A year before releasing the CP System II, Capcom released an enhanced version of the original CP System dubbed the CP System Dash, which had some features that would later be used in the CP System II, such as the QSound chips. The CP System Dash boards have four interlocking PCBs contained in gray plastic boxes; this concept of enclosing arcade PCBs in a special plastic enclosure would later be reused for the CP System II hardware.

To combat piracy, "suicide batteries" were implemented, which power the volatile RAM which contained the manual configuration of the display hardware registers, as well as the priorities registers. If the batteries' voltage drops below +2V, the registers manually defined in factory by Capcom in RAM would be lost, and the PPU would no longer have access to the hardware specific register set on the game used. This renders the game inoperable, necessitating the operator sending the board to Capcom to be fixed at their own expense. Unlike the CP System II, the CP System Dash sound ROMs were encrypted using "Kabuki" Z80s. The CP System Dash 68000 code is not encrypted at all.

===List of games (5 games)===
All five games are developed and published by Capcom.

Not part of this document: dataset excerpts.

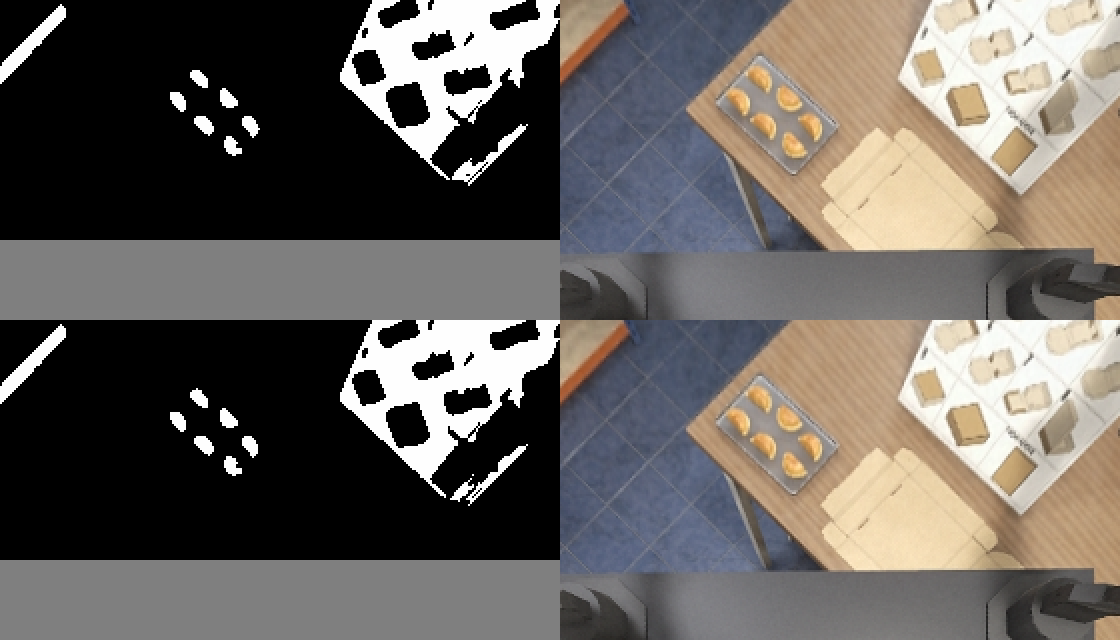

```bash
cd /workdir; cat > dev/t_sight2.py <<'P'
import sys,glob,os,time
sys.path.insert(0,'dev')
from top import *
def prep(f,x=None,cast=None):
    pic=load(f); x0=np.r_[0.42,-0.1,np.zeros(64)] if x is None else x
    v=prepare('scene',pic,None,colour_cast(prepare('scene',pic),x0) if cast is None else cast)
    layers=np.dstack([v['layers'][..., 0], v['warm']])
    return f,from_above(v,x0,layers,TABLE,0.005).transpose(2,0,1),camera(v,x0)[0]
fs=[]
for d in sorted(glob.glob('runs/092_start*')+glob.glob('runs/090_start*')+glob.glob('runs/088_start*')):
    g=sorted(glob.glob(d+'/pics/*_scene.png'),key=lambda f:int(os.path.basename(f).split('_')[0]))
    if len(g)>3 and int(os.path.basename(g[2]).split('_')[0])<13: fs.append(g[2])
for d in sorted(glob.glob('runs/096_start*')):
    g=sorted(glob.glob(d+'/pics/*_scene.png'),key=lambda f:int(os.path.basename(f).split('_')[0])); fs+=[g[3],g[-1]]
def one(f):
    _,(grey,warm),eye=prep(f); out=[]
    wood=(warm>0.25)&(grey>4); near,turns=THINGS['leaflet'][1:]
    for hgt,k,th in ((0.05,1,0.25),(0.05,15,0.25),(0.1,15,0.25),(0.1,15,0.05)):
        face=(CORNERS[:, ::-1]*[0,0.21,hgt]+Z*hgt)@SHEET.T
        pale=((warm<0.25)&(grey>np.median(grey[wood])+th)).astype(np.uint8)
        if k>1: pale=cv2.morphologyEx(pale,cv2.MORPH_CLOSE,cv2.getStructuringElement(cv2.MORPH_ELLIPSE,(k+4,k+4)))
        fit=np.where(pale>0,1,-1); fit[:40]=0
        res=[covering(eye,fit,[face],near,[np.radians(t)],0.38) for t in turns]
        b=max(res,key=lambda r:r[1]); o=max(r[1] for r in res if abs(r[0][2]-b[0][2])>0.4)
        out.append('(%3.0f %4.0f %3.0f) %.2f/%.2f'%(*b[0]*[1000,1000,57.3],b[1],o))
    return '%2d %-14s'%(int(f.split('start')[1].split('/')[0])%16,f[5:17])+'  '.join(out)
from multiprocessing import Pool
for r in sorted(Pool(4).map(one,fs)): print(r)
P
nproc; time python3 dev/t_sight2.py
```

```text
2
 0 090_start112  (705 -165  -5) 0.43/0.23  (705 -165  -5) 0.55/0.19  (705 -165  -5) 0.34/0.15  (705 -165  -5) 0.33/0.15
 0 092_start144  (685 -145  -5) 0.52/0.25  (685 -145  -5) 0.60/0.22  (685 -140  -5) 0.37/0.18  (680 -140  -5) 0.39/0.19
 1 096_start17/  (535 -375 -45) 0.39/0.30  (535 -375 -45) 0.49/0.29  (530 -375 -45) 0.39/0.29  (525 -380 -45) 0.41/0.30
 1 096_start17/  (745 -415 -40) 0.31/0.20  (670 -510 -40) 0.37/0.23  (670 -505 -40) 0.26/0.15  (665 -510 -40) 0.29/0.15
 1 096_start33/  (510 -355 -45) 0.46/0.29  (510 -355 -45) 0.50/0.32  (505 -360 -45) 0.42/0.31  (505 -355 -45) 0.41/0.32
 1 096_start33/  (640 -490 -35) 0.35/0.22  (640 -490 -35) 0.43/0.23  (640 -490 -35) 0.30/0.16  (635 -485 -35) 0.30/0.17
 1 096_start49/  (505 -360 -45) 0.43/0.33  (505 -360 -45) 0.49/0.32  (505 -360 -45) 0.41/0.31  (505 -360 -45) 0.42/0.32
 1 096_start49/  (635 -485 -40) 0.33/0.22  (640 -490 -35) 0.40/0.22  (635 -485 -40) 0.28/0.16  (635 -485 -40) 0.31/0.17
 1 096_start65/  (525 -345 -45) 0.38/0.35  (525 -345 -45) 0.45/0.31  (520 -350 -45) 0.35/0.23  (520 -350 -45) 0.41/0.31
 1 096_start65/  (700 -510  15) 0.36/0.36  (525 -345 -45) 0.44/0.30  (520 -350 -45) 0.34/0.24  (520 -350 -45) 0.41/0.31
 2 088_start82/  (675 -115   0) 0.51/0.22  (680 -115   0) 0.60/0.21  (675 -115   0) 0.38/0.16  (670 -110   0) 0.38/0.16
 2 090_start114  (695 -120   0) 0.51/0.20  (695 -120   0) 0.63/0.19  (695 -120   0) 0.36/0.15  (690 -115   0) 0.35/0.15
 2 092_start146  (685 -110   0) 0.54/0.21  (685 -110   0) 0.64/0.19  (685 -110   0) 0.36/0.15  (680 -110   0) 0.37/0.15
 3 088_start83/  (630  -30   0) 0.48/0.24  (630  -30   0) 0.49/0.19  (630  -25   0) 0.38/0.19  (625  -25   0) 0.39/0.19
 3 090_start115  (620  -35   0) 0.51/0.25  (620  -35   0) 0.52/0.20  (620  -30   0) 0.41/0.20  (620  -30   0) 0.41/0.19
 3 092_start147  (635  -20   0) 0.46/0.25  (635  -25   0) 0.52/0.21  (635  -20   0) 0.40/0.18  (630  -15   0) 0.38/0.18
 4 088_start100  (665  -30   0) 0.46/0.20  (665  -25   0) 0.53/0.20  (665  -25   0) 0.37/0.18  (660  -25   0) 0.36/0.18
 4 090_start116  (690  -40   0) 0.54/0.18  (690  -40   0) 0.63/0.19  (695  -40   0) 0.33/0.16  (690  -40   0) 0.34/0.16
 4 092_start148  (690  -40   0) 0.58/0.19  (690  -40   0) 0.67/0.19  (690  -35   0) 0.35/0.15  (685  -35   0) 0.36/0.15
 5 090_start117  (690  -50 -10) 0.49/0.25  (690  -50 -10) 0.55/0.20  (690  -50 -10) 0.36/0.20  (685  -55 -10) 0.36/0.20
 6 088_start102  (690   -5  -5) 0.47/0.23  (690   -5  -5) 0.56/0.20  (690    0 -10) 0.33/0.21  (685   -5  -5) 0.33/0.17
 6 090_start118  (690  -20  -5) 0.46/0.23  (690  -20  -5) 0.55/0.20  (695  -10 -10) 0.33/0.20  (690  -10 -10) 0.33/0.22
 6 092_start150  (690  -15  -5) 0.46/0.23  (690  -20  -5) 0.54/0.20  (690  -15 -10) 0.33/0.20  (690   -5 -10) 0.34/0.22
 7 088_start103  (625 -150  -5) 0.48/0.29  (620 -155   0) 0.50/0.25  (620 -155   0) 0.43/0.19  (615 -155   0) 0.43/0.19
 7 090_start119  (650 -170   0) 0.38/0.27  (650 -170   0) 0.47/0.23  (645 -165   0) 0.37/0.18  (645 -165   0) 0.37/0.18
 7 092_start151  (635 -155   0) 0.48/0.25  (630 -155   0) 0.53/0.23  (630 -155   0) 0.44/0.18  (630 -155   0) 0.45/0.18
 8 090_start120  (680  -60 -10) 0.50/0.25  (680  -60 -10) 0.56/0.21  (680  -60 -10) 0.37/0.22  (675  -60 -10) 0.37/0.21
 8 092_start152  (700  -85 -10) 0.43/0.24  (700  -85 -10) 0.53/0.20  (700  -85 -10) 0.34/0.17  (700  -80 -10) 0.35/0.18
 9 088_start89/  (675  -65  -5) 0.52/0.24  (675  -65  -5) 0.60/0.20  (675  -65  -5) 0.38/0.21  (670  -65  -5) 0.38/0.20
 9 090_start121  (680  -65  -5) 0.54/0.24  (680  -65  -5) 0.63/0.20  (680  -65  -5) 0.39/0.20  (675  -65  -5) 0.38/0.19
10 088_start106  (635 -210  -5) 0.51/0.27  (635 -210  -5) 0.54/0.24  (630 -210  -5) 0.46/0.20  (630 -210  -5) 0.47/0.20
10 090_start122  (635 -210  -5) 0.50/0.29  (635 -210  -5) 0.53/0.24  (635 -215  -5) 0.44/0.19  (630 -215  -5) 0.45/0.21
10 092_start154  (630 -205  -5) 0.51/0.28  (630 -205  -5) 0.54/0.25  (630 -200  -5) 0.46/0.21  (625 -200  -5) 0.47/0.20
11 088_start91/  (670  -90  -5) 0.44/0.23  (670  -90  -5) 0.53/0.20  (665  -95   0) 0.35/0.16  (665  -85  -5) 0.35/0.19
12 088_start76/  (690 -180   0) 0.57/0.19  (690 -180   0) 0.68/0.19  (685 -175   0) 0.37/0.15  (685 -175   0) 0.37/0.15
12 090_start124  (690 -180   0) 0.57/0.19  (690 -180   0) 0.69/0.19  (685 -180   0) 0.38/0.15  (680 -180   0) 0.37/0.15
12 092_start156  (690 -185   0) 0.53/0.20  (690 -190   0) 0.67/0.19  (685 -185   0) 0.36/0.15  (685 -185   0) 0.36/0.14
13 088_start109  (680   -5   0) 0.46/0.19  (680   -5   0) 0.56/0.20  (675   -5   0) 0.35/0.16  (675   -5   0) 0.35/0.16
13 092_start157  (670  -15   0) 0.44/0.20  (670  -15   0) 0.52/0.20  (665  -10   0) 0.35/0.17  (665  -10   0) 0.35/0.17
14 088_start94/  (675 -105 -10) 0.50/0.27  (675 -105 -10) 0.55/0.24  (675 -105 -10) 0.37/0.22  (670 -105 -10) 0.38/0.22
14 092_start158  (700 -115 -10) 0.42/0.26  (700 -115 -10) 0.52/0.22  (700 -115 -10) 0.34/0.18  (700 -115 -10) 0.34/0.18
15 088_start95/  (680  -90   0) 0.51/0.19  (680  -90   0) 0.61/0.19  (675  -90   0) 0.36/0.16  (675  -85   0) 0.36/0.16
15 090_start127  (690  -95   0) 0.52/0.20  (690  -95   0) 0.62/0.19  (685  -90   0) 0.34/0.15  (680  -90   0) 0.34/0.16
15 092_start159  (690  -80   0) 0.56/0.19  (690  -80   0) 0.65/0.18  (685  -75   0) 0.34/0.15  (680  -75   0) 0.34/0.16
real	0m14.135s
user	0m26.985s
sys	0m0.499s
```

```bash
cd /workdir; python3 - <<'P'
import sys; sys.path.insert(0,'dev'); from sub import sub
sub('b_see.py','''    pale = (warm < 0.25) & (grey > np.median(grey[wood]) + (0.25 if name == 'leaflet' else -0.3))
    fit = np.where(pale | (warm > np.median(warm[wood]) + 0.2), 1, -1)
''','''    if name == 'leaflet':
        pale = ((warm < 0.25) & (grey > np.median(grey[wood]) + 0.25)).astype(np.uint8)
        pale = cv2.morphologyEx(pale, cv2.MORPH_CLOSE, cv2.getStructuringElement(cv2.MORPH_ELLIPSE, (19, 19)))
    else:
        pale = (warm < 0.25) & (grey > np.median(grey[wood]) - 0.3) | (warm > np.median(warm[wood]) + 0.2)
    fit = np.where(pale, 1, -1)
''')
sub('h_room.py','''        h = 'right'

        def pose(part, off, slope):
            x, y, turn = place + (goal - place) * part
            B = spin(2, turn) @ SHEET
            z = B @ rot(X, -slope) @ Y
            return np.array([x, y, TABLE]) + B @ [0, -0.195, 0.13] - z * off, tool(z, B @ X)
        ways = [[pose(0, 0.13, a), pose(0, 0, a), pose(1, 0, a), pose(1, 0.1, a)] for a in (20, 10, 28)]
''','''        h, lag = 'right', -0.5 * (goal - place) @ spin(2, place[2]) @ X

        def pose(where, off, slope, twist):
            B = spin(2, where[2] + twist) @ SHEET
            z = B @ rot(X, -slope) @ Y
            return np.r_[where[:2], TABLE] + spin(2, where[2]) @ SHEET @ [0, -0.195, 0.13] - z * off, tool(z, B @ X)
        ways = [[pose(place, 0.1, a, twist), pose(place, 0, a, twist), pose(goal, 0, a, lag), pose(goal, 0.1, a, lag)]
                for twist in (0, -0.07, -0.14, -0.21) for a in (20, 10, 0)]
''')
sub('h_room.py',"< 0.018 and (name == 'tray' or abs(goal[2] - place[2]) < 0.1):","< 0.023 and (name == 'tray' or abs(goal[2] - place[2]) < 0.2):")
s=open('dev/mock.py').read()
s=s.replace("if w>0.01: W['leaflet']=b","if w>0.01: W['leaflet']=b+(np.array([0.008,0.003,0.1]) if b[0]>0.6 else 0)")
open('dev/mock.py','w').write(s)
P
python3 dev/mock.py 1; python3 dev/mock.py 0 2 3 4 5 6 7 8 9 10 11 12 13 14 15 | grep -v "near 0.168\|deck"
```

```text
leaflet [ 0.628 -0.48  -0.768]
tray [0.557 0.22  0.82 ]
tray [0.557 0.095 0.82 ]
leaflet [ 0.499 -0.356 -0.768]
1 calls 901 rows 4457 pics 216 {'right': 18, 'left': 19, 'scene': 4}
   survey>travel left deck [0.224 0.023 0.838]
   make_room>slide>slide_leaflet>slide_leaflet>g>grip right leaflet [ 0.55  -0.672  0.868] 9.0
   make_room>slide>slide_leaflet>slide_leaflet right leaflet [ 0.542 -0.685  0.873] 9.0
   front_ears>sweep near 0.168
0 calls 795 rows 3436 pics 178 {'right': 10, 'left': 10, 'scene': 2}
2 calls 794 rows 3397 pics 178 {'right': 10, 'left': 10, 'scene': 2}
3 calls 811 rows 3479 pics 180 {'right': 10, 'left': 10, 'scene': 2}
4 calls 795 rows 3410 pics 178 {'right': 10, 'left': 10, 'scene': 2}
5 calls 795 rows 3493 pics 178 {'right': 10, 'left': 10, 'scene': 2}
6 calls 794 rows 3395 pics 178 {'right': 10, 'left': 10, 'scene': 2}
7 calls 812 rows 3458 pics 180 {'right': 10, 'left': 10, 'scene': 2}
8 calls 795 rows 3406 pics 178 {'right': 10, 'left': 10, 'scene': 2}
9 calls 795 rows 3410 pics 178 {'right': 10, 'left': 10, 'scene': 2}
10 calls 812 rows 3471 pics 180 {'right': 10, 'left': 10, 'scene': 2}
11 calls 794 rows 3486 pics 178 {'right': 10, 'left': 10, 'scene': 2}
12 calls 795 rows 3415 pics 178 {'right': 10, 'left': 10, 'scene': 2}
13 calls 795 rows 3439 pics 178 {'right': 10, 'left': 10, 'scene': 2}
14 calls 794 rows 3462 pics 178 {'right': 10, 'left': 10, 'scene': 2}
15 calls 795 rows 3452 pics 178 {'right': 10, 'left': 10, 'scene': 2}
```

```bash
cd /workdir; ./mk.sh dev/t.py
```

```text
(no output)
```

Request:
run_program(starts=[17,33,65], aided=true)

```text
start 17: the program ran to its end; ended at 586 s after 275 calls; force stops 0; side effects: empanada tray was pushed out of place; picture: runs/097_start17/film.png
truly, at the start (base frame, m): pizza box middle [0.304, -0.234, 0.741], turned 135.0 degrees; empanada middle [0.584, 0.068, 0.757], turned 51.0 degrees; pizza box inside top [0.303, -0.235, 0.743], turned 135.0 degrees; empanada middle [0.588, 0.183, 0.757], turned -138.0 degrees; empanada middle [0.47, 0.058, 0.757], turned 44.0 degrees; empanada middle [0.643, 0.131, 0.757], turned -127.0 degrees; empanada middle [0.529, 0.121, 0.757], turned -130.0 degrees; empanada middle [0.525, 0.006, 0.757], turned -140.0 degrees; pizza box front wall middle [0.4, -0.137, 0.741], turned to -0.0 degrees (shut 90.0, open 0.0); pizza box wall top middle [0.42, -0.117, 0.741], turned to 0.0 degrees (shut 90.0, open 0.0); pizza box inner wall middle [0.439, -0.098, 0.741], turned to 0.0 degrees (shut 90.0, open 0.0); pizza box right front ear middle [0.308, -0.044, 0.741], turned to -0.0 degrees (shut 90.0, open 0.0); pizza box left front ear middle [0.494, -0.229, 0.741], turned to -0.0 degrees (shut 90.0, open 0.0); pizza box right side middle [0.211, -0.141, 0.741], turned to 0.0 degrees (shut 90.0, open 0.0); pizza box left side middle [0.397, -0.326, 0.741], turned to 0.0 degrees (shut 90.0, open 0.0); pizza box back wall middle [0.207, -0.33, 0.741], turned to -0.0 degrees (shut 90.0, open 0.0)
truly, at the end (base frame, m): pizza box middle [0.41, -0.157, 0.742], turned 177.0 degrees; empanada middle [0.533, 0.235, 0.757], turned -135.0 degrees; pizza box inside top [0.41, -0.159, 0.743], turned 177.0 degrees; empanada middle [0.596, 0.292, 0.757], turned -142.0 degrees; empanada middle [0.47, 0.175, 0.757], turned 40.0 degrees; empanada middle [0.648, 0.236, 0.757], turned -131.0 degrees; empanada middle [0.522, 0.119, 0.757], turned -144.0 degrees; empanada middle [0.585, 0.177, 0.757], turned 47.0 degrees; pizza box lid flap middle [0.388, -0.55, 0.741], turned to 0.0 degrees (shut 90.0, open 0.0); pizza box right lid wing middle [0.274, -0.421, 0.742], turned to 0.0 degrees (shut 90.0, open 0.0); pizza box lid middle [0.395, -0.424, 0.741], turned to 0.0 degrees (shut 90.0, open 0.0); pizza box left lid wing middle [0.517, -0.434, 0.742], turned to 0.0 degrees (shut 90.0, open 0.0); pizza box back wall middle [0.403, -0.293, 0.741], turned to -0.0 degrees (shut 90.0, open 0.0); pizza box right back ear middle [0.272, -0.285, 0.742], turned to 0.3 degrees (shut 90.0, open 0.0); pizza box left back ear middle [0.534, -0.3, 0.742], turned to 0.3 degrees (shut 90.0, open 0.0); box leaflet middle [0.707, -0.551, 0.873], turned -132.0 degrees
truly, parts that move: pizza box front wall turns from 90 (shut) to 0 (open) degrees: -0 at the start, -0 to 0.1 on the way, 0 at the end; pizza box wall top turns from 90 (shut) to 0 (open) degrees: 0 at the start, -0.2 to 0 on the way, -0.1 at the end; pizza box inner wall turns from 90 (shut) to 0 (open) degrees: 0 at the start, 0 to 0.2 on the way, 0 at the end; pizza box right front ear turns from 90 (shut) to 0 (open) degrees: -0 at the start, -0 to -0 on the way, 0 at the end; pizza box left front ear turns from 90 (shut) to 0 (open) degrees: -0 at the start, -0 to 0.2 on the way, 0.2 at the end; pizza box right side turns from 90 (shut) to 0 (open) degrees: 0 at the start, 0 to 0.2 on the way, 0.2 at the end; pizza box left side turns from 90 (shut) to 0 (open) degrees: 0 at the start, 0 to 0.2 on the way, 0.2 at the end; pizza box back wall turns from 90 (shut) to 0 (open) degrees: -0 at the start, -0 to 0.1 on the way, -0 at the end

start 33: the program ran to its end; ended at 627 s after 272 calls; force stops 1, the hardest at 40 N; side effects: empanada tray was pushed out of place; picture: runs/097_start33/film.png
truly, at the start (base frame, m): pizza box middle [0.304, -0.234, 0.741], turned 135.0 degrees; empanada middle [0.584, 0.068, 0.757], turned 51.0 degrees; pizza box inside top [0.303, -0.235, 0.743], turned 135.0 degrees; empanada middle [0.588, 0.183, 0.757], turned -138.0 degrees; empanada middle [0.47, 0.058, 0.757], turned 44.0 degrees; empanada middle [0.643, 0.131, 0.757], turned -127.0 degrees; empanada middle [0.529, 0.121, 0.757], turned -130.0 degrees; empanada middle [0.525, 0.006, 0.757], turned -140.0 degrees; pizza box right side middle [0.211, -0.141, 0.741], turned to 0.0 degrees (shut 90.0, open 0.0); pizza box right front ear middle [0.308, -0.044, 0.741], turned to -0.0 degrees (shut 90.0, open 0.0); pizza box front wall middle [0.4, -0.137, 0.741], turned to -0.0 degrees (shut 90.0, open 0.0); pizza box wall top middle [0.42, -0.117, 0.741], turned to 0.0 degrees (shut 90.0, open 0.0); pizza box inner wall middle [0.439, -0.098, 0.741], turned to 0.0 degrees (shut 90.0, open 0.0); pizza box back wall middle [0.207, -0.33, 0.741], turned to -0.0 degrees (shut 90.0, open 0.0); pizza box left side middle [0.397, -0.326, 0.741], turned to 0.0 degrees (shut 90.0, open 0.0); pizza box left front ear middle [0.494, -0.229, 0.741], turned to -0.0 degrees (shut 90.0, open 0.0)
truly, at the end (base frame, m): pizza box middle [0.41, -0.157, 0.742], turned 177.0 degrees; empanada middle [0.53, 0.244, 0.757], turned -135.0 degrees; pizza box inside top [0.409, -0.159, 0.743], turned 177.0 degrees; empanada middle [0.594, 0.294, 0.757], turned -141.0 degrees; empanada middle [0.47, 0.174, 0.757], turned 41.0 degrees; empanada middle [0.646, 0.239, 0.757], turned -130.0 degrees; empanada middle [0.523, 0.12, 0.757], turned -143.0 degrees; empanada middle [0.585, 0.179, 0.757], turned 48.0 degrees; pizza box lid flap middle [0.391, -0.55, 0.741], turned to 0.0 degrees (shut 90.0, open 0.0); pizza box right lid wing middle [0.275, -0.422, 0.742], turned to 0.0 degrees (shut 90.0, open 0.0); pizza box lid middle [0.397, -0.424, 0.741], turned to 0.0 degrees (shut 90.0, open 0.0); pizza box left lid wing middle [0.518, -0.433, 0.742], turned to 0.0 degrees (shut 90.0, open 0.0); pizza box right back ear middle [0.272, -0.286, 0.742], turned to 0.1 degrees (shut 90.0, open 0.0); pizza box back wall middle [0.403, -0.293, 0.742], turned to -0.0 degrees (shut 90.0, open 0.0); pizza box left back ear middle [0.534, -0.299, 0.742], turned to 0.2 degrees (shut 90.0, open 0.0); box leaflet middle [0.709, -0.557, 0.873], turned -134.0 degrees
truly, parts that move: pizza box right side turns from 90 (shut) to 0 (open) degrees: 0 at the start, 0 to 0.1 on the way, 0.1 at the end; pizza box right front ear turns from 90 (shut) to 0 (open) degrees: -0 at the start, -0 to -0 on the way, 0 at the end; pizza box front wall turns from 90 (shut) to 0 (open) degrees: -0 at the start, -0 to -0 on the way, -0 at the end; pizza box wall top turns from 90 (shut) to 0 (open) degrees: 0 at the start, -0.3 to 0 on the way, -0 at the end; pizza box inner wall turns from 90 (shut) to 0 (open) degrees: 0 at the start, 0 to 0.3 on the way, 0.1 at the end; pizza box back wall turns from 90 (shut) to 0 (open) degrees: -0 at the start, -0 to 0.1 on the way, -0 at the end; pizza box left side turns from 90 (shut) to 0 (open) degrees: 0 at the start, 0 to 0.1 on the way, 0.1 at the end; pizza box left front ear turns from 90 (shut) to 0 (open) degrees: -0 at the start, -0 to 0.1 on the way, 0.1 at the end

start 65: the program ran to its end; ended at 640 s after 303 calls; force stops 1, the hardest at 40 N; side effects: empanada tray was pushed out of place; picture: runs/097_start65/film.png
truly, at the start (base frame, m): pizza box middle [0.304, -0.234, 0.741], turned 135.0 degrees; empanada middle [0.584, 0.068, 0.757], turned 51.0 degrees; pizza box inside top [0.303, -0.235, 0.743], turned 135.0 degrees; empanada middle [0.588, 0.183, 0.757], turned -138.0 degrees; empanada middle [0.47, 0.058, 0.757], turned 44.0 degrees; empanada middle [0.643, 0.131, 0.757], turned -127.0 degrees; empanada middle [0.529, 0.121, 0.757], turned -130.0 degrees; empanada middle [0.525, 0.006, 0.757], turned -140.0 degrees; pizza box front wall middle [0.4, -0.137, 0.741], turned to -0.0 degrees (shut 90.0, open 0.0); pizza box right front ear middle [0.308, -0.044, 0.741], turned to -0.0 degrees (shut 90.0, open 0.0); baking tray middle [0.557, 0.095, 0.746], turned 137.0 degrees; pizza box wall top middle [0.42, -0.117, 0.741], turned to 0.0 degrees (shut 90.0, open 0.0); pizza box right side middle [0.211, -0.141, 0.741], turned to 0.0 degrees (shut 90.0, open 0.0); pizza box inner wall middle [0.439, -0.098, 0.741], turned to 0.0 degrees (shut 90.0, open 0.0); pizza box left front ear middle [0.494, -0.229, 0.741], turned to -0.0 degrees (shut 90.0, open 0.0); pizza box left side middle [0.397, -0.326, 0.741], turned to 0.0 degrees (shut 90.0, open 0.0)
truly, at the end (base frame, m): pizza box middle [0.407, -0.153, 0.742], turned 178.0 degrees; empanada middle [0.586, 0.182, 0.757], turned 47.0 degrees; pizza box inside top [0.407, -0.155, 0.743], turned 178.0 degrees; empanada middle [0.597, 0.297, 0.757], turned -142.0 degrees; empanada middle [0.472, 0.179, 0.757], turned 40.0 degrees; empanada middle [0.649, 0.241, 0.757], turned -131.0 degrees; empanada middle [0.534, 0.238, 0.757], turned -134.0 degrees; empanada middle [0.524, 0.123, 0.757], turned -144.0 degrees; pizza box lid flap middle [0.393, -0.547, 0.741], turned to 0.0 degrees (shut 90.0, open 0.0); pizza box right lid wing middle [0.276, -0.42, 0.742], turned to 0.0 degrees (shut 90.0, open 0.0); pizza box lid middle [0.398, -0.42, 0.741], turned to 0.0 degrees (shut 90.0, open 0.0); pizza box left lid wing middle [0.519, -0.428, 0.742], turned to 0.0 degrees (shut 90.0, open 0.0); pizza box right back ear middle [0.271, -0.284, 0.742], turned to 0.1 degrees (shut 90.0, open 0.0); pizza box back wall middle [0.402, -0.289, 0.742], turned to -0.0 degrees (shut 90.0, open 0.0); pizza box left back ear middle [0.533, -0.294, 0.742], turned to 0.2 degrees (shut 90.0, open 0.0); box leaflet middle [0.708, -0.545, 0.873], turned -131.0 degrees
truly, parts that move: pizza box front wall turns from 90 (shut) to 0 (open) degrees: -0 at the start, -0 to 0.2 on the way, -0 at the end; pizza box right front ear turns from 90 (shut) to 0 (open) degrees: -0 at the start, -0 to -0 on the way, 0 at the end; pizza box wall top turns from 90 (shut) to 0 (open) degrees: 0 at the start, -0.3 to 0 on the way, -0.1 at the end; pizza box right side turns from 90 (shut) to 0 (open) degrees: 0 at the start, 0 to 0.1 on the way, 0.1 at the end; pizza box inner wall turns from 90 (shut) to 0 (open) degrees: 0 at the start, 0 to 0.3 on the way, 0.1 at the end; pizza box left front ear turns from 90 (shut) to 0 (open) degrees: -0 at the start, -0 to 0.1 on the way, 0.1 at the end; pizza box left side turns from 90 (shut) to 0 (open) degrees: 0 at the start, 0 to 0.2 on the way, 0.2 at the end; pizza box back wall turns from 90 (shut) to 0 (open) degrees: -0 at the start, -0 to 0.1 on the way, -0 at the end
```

| English title | Release date | Japanese title | Genre |
|---|---|---|---|
| Warriors of Fate Sangokushi II (Asia) | October 2, 1992 | Tenchi o Kurau II: Sekiheki no Tatakai (天地を喰らう2・赤壁の戦い) | Beat 'em up |
| Cadillacs and Dinosaurs | February 1, 1993 | Cadillacs Kyōryū Shinseiki (キャディラックス 恐竜新世紀) | Beat 'em up |
| The Punisher | April 22, 1993 | The Punisher (パニッシャー) | Beat 'em up |
| Saturday Night Slam Masters | July 13, 1993 | Muscle Bomber: The Body Explosion (マッスルボマー -The Body Explosion-) | Sports game |
| Muscle Bomber Duo: Ultimate Team Battle | December 6, 1993 | Muscle Bomber Duo: Heat Up Warriors (マッスルボマーDUO -Heat Up Warriors-) | Sports game |

==Capcom Power System Changer==

A home video game console version of the CP System, the Capcom Power System Changer (or CPS Changer), was released in late 1994 in Japan to compete with SNK's Neo Geo AES. It was Capcom's attempt at selling their arcade games in a home-friendly format.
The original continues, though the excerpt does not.